Pilar Isabel Beato víbora, SpainBadajoz University Hospital Endocrinology and Nutrition
Presenter Of 2 Presentations
AUTOMODE EXITS IN COMMERCIALIZED HYBRID CLOSED-LOOP SYSTEM
Background and Aims
Hybrid closed-loop systems automatically deliver insulin based on sensor data. MiniMed 670G system operates in Auto Mode but exits to Manual Mode for certain reasons. The aim was to evaluate the duration, frequency and main reasons for exit from Auto Mode to Manual Mode.
Patients with type 1 diabetes using hybrid closed-loop system (Medtronic MiniMed 670G) for 3 months were evaluated. 2-week downloads were analysed to assess all the Auto Mode exits during this period of time.
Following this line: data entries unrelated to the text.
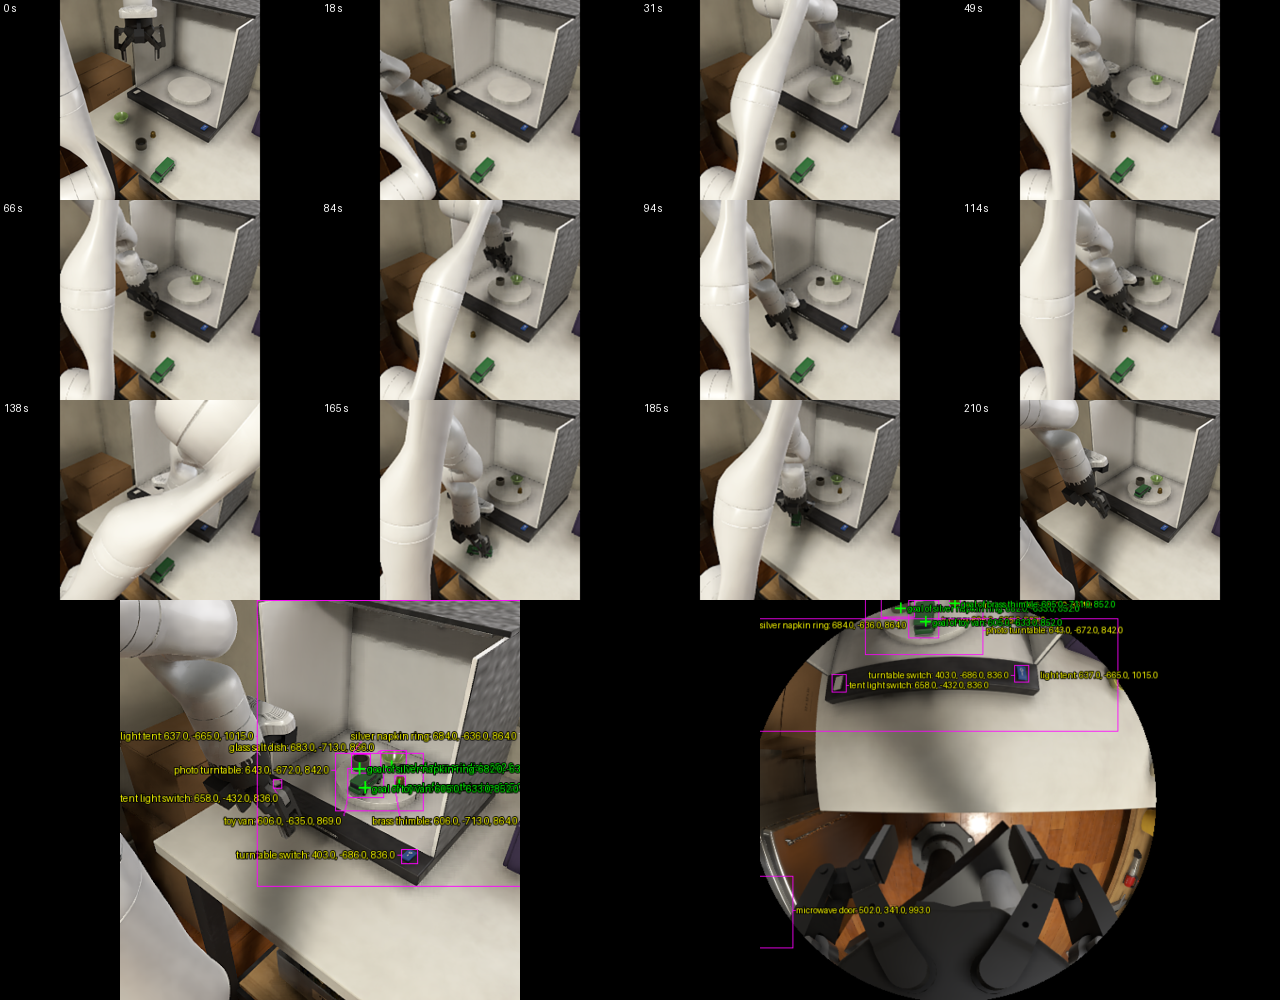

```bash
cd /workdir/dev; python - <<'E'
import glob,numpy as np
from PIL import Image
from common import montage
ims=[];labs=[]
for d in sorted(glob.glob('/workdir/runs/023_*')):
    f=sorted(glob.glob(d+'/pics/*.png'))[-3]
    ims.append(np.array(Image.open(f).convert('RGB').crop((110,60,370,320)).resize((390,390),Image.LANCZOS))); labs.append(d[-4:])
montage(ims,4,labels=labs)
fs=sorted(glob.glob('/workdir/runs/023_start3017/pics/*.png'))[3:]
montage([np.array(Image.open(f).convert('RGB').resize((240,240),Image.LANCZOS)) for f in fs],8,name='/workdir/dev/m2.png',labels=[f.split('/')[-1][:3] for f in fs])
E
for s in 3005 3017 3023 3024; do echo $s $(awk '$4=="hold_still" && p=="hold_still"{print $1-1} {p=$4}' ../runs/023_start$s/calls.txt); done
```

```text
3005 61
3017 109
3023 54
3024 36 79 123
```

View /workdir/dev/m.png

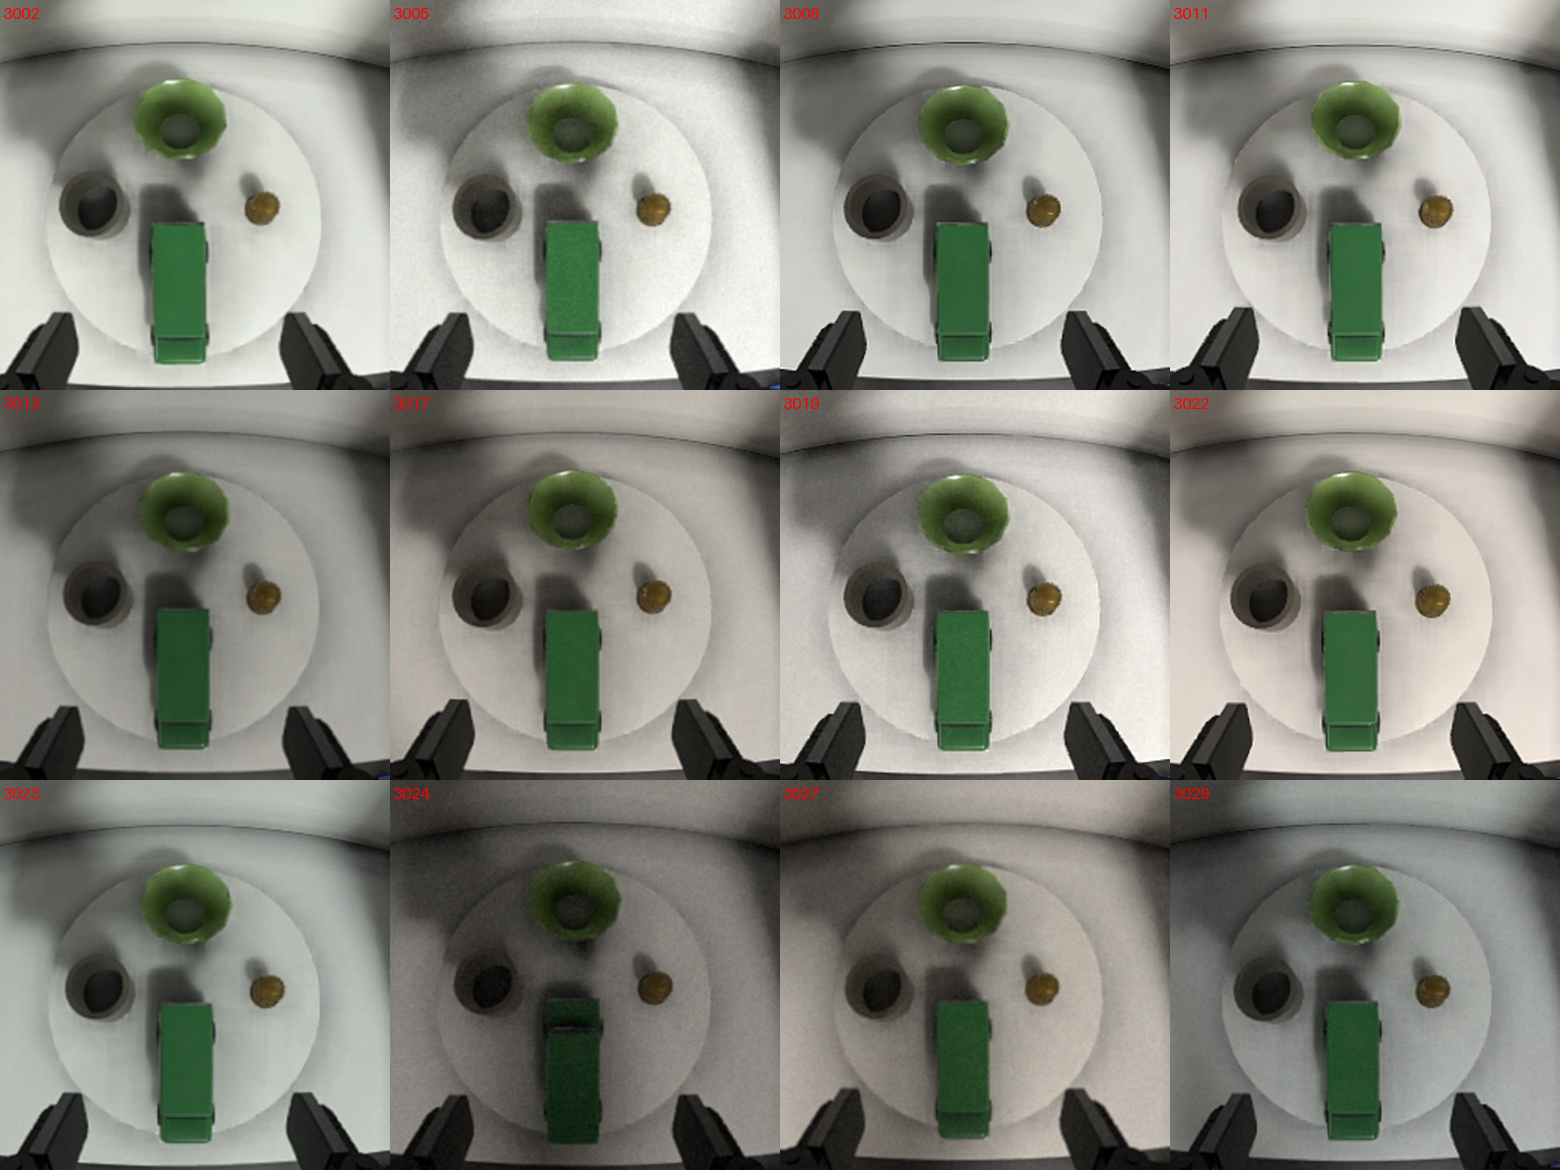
Data from 58 patients were included, age: 28 ± 15 years (7-63), 59% (n=34) females, diabetes duration: 15 ± 9 years, HbA1c: 7.0 ± 0.6%, TIR (70-180 mg/dl): 73 ± 9%.
Sensor use was 86 ± 13%. Time in Auto Mode was 85 ± 17%. Number of exits was 4 ± 2 per week (0.6 ± 0.3 per day). 16.8% of the exits were not explained. Sensor issues caused the majority of explained exits (39%), followed by hyperglycaemia (23%), auto mode disabled by user (16%) and maximum or minimum insulin delivery (13%). Frequency of exit reasons is shown in Figure 1.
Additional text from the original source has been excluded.